Thursday, February 4, 2010

REFUSING TREATMENT

A friend undergoing cancer treatment told me, “You know, this is pretty rough. In fact, it seems primitive to kill my cancer by almost killing me. I understand my doctors have my best interests at heart, but a hundred years from now today’s treatment will be considered really crude.” She went on to discuss the balance between the quality of her life and its abrasion by her treatment. “At some point,” she said, “I might just decide to stop my treatment.”

A few weeks ago, another friend with advanced cancer did exactly that. In our final conversation, while she was under intense treatment in the hospital, she said to me, “What would do me the most good now is just to go home.” She did, and died two days later with her family at her bedside.

I met another woman with stage 3 breast cancer about ten years ago, when she was just beginning her chemotherapy. After a single intravenous dose, she declared, “Wow, this definitely isn’t for me.” Her doctor encouraged her to at least get radiation. She tried that once, and pronounced the same verdict. I knew her over the next five or six years, as she led her life with no treatment at all. She did fine, as a matter of fact. I’ve lost track of her since.

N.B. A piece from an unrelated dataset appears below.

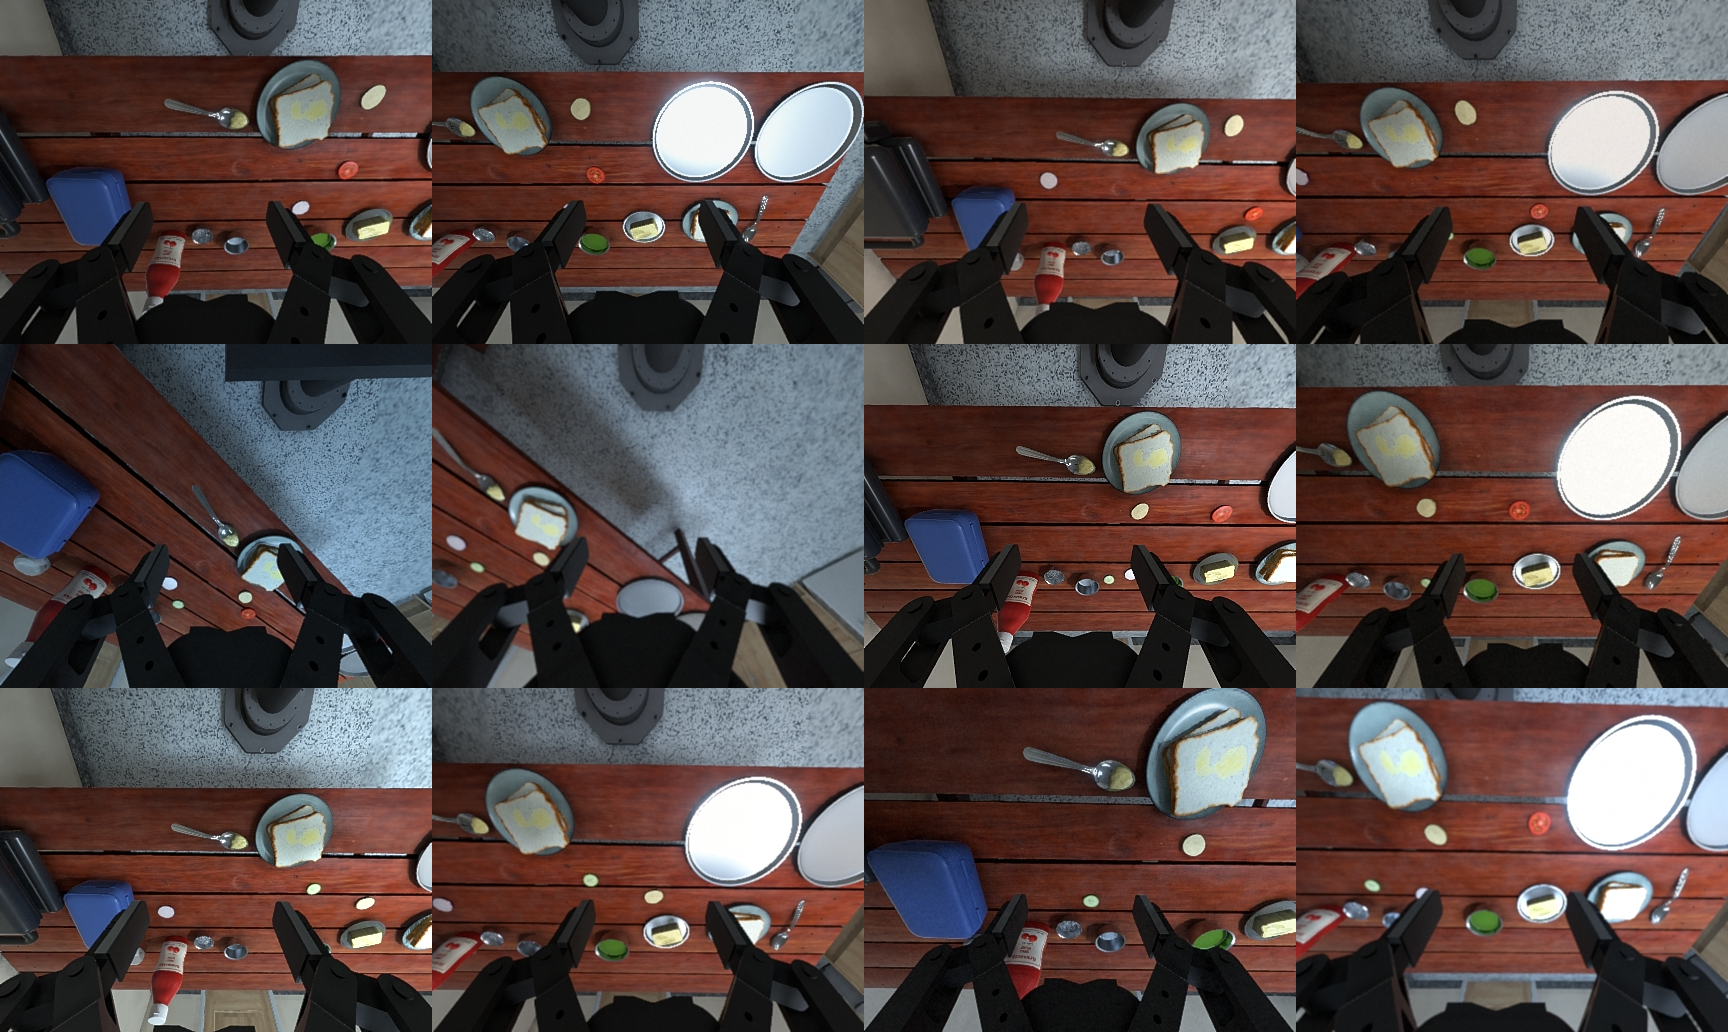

What these people have in common, the issue of halting treatment, will arise in almost everyone who bears a life-threatening illness. Most don’t consider it until they realize, far down the road, that their life has gradually contracted down to numerous medical appointments and the tribulations of side effects. They begin to ask, “Am I really prolonging my life or simply prolonging my suffering?”

Common though this issue is, we don’t even have a name for it because it’s still semi-taboo. After all, who in their right mind wouldn’t keep treating their serious illness? Isn’t that giving up? A kind of suicide? A slap at one’s family?

Even given those criticisms, the issue persists. Like one man said, “I have to look at this. This is me we’re talking about.” Once we realize we’re in this situation, we recognize that we’re the only one who can resolve it. What makes it difficult is the wide panorama of advice from those around us, including practitioners and, most compellingly, relatives. 

If we decide summarily to forego treatment, our doctors might feel like they’ve failed (don’t kid yourself: this is not uncommon among doctors). And relatives might feel we’re self-centeredly abandoning them. If this issue concerns me and I want to avoid unnecessary grief, then, I’d better have a thorough conversation with all involved.

1 comment:

  1. Jeff, just catching up on all your postings. Very timely, thought-provoking and important. Thanks for this. Hope it gets out to the world.